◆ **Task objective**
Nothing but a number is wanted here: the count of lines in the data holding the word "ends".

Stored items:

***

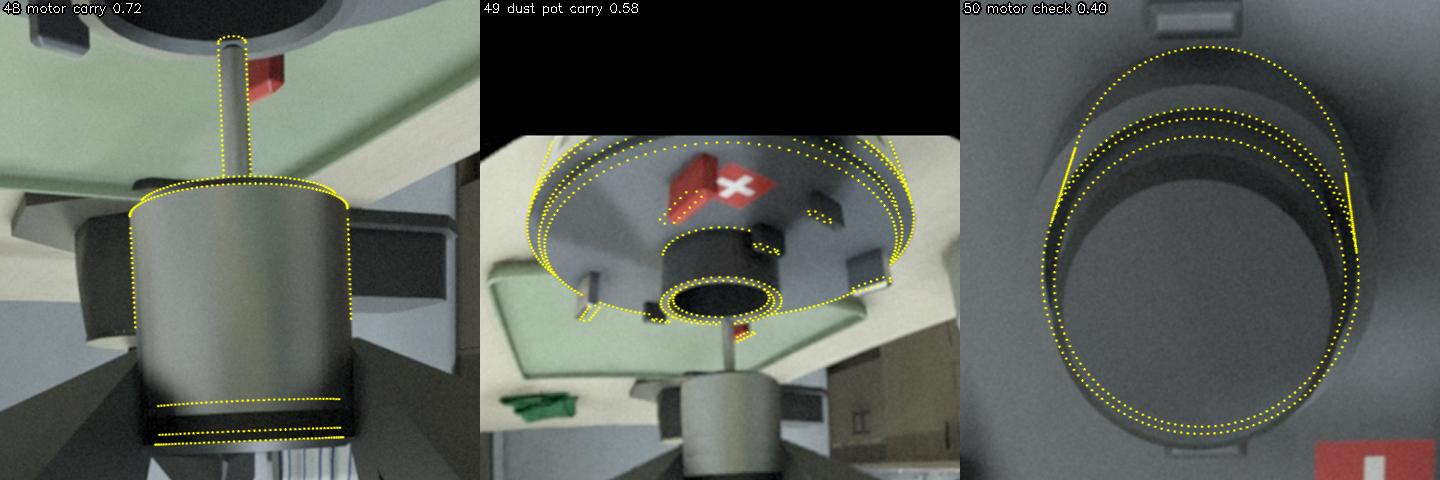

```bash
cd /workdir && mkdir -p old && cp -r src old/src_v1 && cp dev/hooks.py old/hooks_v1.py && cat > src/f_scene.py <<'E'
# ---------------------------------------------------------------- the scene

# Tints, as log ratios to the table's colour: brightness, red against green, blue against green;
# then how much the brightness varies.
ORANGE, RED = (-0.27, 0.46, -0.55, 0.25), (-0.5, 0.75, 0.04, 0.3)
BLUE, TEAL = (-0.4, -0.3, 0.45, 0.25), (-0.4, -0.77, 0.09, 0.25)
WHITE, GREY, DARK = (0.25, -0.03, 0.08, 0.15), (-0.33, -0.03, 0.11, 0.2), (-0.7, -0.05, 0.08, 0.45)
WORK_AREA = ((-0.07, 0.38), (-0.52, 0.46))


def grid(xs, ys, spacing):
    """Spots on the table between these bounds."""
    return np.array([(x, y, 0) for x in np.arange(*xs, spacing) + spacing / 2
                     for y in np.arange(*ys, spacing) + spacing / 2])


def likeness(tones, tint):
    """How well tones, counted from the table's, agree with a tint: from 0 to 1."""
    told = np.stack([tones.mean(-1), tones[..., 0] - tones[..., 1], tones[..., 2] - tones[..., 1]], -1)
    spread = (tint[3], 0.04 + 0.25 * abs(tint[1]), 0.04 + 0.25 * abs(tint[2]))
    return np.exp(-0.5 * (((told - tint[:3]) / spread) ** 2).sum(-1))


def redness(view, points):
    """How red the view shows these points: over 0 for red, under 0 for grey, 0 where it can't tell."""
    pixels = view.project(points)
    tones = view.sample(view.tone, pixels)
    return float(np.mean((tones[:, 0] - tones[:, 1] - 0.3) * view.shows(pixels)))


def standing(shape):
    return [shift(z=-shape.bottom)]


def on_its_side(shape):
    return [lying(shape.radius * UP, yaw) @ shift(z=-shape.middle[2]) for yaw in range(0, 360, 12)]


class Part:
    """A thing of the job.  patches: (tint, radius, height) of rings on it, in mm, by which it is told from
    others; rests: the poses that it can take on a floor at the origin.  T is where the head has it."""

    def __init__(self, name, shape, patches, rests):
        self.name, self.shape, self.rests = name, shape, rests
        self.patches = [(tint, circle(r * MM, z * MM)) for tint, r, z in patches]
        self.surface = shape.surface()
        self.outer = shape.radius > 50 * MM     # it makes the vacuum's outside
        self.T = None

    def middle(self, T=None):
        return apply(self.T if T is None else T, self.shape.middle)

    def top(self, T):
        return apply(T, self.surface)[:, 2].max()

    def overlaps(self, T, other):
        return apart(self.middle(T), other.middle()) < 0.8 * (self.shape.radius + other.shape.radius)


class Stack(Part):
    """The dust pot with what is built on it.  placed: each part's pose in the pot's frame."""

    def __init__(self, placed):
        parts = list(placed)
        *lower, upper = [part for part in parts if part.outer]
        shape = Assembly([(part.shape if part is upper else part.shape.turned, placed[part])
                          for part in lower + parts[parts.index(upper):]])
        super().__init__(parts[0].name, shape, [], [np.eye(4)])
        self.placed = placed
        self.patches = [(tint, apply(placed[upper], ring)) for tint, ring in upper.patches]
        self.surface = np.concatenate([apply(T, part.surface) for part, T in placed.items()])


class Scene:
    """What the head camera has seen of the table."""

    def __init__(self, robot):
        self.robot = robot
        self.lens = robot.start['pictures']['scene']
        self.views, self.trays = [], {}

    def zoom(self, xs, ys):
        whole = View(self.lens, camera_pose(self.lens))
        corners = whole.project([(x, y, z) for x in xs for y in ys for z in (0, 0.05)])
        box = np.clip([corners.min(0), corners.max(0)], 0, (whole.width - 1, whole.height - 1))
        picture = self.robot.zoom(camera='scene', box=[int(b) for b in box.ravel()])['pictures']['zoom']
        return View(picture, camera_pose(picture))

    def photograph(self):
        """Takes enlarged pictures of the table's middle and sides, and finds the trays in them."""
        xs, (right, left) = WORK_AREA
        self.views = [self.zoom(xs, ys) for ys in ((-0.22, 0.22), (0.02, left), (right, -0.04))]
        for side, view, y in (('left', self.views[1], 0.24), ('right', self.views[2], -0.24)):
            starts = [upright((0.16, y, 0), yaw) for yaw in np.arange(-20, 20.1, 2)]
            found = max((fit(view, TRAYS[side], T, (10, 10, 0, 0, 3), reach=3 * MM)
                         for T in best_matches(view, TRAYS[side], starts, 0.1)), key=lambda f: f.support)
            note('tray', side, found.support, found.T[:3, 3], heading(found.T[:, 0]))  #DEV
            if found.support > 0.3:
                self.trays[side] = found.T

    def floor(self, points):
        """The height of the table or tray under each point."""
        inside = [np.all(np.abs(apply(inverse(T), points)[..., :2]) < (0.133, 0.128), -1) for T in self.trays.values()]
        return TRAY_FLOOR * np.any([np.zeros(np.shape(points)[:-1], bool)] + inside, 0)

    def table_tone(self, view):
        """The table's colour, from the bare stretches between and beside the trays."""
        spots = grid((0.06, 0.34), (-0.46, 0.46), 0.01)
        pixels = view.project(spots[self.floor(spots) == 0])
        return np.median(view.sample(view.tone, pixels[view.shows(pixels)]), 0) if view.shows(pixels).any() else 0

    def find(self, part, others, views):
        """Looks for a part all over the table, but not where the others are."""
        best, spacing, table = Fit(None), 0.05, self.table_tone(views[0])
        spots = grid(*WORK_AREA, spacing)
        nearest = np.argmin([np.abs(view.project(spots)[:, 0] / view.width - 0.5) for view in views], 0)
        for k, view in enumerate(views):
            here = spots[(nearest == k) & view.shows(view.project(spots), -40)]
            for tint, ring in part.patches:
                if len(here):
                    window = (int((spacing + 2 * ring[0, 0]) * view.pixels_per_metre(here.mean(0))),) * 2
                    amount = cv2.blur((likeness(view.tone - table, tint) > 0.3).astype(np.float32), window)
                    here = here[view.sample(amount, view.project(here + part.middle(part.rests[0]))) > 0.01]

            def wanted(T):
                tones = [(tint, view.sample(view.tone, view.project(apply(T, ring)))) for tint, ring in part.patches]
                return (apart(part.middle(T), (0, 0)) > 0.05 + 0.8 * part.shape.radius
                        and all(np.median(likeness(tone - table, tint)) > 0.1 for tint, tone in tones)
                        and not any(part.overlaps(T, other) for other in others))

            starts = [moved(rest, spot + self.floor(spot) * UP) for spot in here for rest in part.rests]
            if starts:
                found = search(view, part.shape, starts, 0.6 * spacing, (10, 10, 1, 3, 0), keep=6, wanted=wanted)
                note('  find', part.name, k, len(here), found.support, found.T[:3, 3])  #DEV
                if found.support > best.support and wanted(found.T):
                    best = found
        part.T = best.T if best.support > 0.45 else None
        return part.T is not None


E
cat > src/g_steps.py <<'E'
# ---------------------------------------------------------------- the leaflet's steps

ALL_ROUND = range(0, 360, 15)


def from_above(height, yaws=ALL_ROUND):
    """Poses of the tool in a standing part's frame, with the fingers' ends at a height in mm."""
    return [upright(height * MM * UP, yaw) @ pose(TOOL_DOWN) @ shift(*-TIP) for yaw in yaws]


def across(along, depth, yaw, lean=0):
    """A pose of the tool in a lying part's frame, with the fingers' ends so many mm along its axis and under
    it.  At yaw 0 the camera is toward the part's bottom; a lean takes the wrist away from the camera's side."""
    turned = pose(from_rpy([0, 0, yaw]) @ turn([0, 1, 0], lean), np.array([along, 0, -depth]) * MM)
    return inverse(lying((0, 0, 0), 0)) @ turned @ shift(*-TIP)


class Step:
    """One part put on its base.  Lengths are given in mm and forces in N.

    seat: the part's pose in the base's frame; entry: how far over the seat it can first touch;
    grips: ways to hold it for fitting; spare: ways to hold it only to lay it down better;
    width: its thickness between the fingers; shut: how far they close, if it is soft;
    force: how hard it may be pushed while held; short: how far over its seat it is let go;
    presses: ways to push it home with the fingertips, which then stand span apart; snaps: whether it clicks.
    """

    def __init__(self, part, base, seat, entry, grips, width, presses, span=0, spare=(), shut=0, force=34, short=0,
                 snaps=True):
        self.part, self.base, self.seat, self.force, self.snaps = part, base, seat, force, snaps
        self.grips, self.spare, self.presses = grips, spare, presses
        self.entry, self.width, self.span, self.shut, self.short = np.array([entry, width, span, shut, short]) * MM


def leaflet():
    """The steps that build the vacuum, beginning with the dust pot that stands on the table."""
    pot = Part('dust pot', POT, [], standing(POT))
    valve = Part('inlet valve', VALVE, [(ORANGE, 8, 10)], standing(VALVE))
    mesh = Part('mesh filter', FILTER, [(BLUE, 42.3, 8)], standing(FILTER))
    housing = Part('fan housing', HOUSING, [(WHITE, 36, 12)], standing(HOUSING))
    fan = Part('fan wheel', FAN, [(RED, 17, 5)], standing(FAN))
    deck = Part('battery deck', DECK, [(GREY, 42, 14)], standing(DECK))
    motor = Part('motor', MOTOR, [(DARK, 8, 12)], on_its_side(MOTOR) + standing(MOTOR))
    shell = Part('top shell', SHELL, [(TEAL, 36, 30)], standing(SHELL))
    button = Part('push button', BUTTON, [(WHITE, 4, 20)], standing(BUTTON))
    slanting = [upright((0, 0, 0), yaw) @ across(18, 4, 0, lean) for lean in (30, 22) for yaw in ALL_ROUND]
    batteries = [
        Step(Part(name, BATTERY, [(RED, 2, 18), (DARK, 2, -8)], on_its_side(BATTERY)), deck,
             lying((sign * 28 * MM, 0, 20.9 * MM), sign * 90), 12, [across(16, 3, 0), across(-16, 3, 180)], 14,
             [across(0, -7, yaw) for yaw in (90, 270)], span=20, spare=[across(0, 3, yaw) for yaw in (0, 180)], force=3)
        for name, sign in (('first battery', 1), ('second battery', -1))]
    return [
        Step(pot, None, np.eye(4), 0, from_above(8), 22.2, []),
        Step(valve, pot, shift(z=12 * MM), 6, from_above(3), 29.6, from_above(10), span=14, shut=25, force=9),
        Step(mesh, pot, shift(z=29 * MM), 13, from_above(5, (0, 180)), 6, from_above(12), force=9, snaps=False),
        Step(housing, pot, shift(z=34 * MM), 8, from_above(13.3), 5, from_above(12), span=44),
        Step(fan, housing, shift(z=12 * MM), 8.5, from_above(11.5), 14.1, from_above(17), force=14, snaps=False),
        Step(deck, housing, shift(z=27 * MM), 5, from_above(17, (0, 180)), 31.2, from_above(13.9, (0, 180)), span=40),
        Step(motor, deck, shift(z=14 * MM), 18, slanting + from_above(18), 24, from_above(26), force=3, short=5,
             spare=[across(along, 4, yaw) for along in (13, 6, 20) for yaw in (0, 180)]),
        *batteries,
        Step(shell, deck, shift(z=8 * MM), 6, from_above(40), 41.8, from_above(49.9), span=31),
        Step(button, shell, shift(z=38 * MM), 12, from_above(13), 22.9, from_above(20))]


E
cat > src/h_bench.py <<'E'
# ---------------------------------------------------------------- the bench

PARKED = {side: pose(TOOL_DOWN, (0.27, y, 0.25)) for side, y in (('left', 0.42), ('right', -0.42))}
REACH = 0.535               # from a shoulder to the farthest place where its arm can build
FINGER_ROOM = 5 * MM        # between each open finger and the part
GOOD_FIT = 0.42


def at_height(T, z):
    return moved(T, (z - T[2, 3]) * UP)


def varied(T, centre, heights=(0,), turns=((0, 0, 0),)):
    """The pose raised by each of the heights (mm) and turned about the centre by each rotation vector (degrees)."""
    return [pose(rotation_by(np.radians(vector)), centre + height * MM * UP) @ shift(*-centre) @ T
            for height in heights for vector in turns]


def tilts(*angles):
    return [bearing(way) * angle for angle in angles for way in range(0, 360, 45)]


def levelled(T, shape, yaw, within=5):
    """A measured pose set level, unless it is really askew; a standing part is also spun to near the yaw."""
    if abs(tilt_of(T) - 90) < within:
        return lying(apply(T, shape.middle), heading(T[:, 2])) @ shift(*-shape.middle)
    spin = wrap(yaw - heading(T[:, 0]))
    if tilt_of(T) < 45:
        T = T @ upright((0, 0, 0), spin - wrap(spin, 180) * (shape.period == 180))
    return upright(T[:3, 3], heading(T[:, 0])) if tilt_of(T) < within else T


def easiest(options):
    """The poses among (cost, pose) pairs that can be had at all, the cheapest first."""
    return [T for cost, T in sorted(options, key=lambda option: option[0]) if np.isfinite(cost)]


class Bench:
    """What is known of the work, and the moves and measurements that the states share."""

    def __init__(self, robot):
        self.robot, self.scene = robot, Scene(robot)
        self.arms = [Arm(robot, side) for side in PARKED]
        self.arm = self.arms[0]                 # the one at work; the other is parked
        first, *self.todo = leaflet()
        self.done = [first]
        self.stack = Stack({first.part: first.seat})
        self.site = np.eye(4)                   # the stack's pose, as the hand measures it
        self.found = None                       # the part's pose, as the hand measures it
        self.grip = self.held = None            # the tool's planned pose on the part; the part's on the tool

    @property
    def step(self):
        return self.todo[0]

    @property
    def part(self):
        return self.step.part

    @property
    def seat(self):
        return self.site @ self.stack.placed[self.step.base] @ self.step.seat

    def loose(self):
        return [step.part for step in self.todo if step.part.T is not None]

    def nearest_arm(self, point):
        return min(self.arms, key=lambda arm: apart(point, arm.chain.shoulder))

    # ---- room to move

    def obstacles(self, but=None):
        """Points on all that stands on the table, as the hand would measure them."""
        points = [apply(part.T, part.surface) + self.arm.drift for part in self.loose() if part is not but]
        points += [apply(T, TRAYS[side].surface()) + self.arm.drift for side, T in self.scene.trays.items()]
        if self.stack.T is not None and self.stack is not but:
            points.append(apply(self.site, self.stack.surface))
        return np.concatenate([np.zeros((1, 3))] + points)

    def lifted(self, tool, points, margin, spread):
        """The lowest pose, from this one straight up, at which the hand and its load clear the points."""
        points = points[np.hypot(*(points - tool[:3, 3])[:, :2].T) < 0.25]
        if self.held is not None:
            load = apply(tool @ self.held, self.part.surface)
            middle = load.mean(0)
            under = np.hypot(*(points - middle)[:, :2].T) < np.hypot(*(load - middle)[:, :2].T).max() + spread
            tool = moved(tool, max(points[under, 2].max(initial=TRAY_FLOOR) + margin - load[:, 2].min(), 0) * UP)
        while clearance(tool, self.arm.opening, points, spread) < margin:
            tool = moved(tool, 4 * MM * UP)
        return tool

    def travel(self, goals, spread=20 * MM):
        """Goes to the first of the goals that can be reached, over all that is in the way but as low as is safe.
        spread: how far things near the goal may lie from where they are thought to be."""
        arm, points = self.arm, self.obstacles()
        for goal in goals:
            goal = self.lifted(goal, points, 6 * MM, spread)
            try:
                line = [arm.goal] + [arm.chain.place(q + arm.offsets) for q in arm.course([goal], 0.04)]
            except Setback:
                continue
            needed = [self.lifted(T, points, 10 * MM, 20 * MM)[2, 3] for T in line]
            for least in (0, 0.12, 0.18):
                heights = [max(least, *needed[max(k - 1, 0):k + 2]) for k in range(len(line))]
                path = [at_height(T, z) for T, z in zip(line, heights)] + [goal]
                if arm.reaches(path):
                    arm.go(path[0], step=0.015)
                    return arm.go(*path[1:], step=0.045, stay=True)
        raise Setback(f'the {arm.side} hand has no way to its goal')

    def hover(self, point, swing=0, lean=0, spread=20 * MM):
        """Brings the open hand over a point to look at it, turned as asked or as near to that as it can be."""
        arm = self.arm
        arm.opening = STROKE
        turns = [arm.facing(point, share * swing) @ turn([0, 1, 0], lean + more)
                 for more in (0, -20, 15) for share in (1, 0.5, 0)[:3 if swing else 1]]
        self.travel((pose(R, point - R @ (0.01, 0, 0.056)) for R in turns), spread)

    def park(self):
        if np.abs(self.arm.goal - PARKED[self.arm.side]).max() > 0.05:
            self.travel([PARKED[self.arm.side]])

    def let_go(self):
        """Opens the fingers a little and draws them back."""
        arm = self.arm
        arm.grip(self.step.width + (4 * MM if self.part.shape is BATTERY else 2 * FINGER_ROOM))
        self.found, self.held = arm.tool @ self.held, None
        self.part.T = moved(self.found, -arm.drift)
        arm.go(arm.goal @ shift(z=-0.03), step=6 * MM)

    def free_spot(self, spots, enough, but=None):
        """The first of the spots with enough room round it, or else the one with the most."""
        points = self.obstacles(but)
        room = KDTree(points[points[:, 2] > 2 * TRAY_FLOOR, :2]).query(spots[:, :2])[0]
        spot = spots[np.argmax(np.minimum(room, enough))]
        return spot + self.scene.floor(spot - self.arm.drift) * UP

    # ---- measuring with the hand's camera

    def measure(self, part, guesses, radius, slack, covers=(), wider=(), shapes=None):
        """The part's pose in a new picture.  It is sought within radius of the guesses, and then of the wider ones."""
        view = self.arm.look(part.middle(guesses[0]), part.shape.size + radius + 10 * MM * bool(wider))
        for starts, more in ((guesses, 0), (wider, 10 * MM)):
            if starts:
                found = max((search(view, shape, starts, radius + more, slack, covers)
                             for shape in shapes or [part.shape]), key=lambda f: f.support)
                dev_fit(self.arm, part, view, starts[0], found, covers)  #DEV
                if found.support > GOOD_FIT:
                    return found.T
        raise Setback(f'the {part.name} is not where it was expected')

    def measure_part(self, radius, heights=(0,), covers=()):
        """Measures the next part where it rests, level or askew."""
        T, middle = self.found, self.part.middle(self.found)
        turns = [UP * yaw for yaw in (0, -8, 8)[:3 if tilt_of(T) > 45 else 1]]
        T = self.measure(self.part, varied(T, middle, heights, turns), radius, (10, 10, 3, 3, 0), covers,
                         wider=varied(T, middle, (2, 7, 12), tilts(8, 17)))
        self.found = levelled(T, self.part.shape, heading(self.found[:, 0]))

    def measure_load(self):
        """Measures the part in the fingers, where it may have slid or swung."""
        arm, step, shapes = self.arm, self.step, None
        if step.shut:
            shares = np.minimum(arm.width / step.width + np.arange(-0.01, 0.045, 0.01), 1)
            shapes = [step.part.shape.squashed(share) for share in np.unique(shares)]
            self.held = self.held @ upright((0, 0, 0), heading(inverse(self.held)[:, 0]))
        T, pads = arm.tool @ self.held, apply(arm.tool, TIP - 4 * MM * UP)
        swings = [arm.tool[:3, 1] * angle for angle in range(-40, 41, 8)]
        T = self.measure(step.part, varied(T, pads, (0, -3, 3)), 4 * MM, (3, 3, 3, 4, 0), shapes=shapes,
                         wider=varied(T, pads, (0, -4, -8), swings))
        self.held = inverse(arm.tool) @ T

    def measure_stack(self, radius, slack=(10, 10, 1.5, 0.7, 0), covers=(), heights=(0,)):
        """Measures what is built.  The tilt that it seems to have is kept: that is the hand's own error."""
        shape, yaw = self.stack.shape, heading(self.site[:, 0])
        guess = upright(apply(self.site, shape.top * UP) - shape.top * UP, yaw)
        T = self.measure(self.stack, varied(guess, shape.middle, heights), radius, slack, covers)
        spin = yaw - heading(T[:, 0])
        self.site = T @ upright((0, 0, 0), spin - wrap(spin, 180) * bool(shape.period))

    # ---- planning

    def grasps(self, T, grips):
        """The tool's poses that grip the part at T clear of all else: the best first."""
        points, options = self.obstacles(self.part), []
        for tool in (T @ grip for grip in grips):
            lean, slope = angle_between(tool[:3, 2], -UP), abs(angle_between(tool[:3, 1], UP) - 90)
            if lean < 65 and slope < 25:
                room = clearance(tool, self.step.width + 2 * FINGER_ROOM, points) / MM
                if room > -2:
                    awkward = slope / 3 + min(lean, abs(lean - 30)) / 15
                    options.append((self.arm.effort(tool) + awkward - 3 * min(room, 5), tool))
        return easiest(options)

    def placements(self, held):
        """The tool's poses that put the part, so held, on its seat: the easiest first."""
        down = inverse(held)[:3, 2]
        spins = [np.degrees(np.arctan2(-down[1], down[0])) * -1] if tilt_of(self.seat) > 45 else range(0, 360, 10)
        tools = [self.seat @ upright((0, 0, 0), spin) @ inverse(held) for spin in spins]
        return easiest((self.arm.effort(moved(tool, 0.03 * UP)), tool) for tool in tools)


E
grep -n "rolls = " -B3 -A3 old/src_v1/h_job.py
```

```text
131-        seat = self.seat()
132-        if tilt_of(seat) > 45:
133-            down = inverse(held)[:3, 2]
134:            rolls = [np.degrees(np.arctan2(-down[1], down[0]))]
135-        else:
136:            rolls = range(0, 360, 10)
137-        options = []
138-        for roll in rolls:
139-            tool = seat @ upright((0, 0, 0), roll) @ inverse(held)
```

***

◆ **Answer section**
2